Je vais à la commandanture solliciter un laisser passer pour la nuit.
Ce soir enfin les Uhlans du casino recoivent l'ordre inattendu de partir pour le Russie.
Dimanche Les femmes emprisonnées lors du passage des prisonniers anglais sont relâchées.
L'avance russe continue.
Lundi 19 juin Schmidt, le notre !, ayant reçu l'ordre de quitter la maison se met en quête d'un nouveau logis !
Rien n'est assez beau pour lui. De nombreuses maisons recoivent sa visite ! Il examine la hauteur des chambres, palpe le moelleux des matelas mettant en rumeur les rues de Lille et de Bruges où chacun épie ses faits et gestes et conjure le ciel de l'éloigner.
Il pronostique dans une maisons que j'aurai deux jumeaux alors dit-il " que six enfants étaient bien suffisants ".
Mardi 20 juin Les Français attaquent à Verdun, les Anglais au nord d'Ypres.
Une cinquantaine de soldats arrivent désarmés et mains liés. On les embarque en chemin de fer, des récalcitrants probablement.
La ville est rationnée pour la viande : 150 gr par personne et par semaine. De ce chef, les officiers et les soldats ne peuvent plus rien acheter dans les magasins vides et le régime de la "marmelade" s'accroit dans de notables proportions.
Mercredi 21 juin Les adieux de Schmidt .
Rentrant ce soir chez nous, il m'aperçoit assise dans la cuisine hésite un instant et s'avance .
Il salue, je me lève et lui rends sa politesse ;
- je pars demain dit-il
moi pour dire quelque chose :
- dans la journée ?.
Puis après un instant, " eh bien, Monsieur, je vous souhaite un bon quartier .
Lui gravement .
- j'aurai un bon quartier !
- Allons tant mieux, Monsieur et bonne chance.
Jeudi Schmidt a tenu à me remettre la clé de la maison en mains propres accompagnant l'objet d'un sachet de chocolat , " Petit présent aux infants de leur ami le lieutenant "a-t-il dit
Jean voulait que nous jetions le chocolat dans la Lys mais la gourmandise l'emporte hélas!
Vendredi Mte Dewitte est à Lauwe pour quelques jours.Anna n'y tient plus. Savoir sa soeur si proche et ne pouvoir l'embrasser après une telle séparation !.. Elle se met en route , réussit à berner la surveillance des sentinelles et nous revient ce soir enchantée de son escapade. Marguerite a elle aussi connu des jours mouvementés. Réfugiée à la frontière hollandaise avec une bonne et ses quatre bébés, elle s'est vue forcée de quitter la maison qu'elle habitait et sur la foi de mauvais renseignements contrainte d'habiter dans une maison occupée par des filles de mauvaise vie , une sorte de taudis.

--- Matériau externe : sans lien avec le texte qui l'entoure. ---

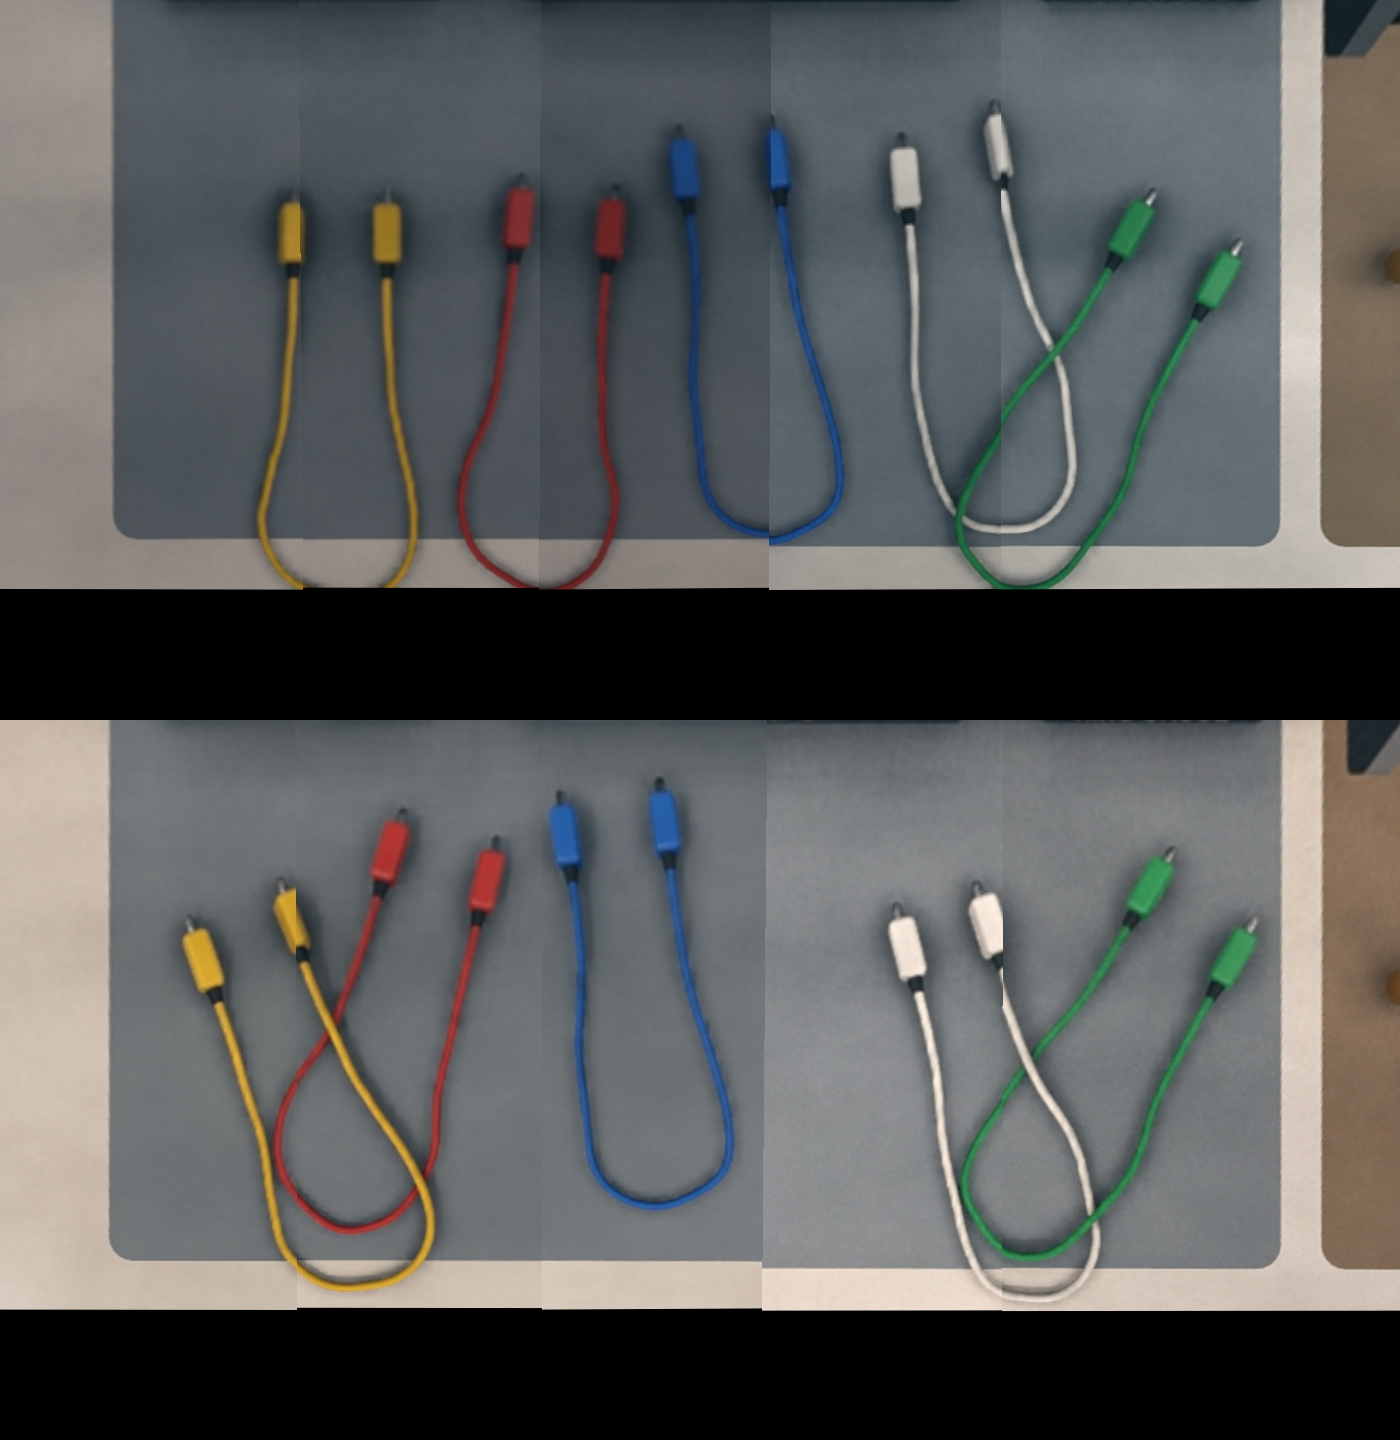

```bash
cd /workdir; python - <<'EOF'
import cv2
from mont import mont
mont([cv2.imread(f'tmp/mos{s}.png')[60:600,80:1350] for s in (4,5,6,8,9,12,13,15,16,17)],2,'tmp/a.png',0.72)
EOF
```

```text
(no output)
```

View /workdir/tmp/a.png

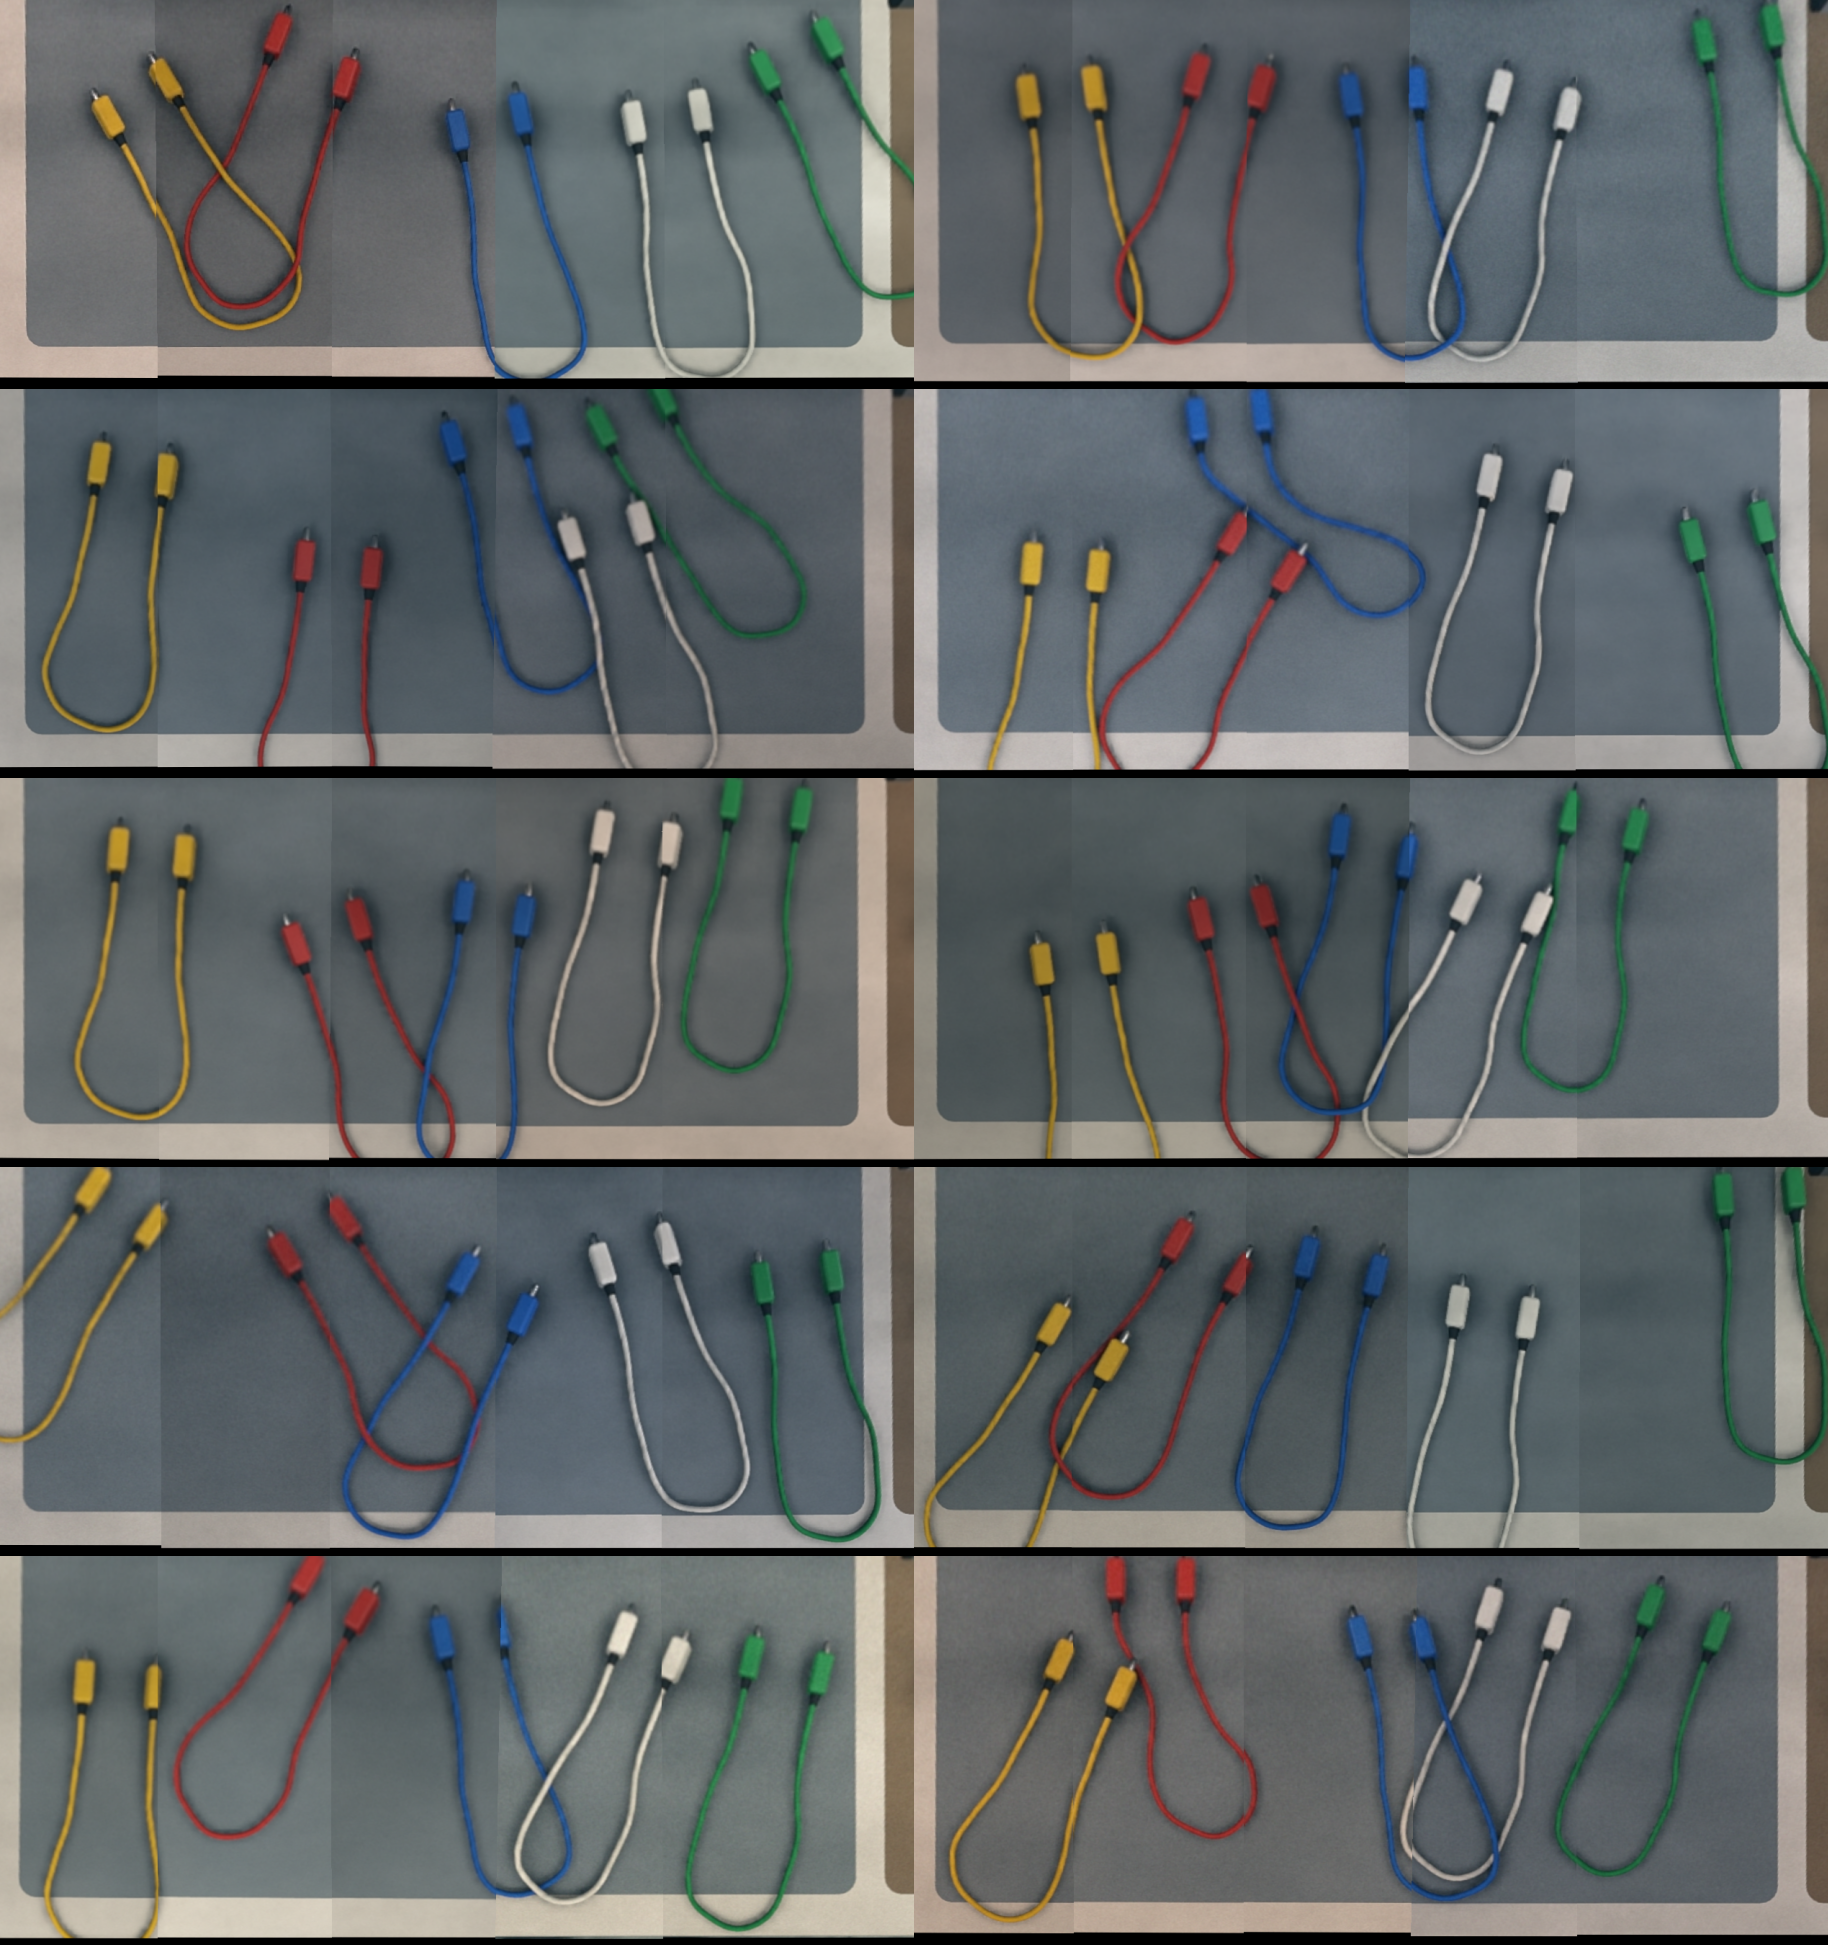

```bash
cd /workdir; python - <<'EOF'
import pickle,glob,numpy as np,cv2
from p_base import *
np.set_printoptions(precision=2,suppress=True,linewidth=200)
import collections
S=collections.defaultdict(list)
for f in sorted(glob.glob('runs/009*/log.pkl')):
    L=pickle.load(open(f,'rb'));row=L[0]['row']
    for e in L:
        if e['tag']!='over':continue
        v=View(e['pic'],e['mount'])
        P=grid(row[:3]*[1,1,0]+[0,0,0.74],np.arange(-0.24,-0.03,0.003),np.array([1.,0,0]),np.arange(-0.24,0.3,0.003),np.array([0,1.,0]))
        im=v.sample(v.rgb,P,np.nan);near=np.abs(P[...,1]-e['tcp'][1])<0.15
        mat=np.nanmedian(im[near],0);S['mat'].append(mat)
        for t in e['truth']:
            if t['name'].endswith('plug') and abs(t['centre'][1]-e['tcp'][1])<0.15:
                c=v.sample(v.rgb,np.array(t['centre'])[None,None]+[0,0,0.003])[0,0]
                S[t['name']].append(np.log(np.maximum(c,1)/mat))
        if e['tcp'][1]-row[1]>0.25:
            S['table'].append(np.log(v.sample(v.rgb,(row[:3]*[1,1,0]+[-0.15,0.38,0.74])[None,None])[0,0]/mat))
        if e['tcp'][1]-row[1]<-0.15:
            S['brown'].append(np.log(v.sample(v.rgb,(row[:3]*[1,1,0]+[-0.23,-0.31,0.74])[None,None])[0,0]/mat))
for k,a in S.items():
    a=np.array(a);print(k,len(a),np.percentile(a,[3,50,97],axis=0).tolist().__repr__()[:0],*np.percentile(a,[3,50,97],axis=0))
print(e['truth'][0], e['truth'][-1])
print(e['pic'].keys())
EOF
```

Le nombre de ses enfants effrayant les hollandais, personne ne voulait l'héberger.
Enfin lorsqu'après bien des ennuis elle avait réussi à se loger convenablement au Grand Hotel à Flessingue la naissance de deux jumeaux en l'absence de la garde du docteur et même de son mari.
Dimanche 25 Du jardin, nous apercevons des bombes incendiaires que les avions anglais jettent sur les ballons captifs.
Ces bombes font en éclatant un curieux effet de feux d'artifice.
Lundi Il nous revient que Schmidt regrette la maison et se promet d'y revenir dès qu'il pourra. Grand bien nous fasse !
Mme Vandaele est condamnée à 200 marks d'amende pour avoir écrit à son fils interné en Allemagne que nous étions prisonniers dans notre ville.
Elle est autorisée à quitter Menin où elle ameute la population , déclare la Commandanture.
Encore des bombes incendiaires !
Deux ballons explosent !
Mardi La belle avance russe fait l'objet de toutes les conversations.
On dit que les Anglais prennent l'offensive sur tout le front.
132 ballons seraient " capout ".
A quand notre délivrance ?
Jeudi 29 juin Naissance ce matin à 10 heures d'une belle petite fille.
Nous l'appelons Marie-Jeanne en l'honneur de Jeanne d'Arc.
Vendredi Nuit très agitée au front. Action intense d'artillerie, le ciel est sillonnée d'éclairs.
Ce soir des avions alliés survolent la ville, les canons entrent en feu, des éclats de schrapnell tombent sur la maison.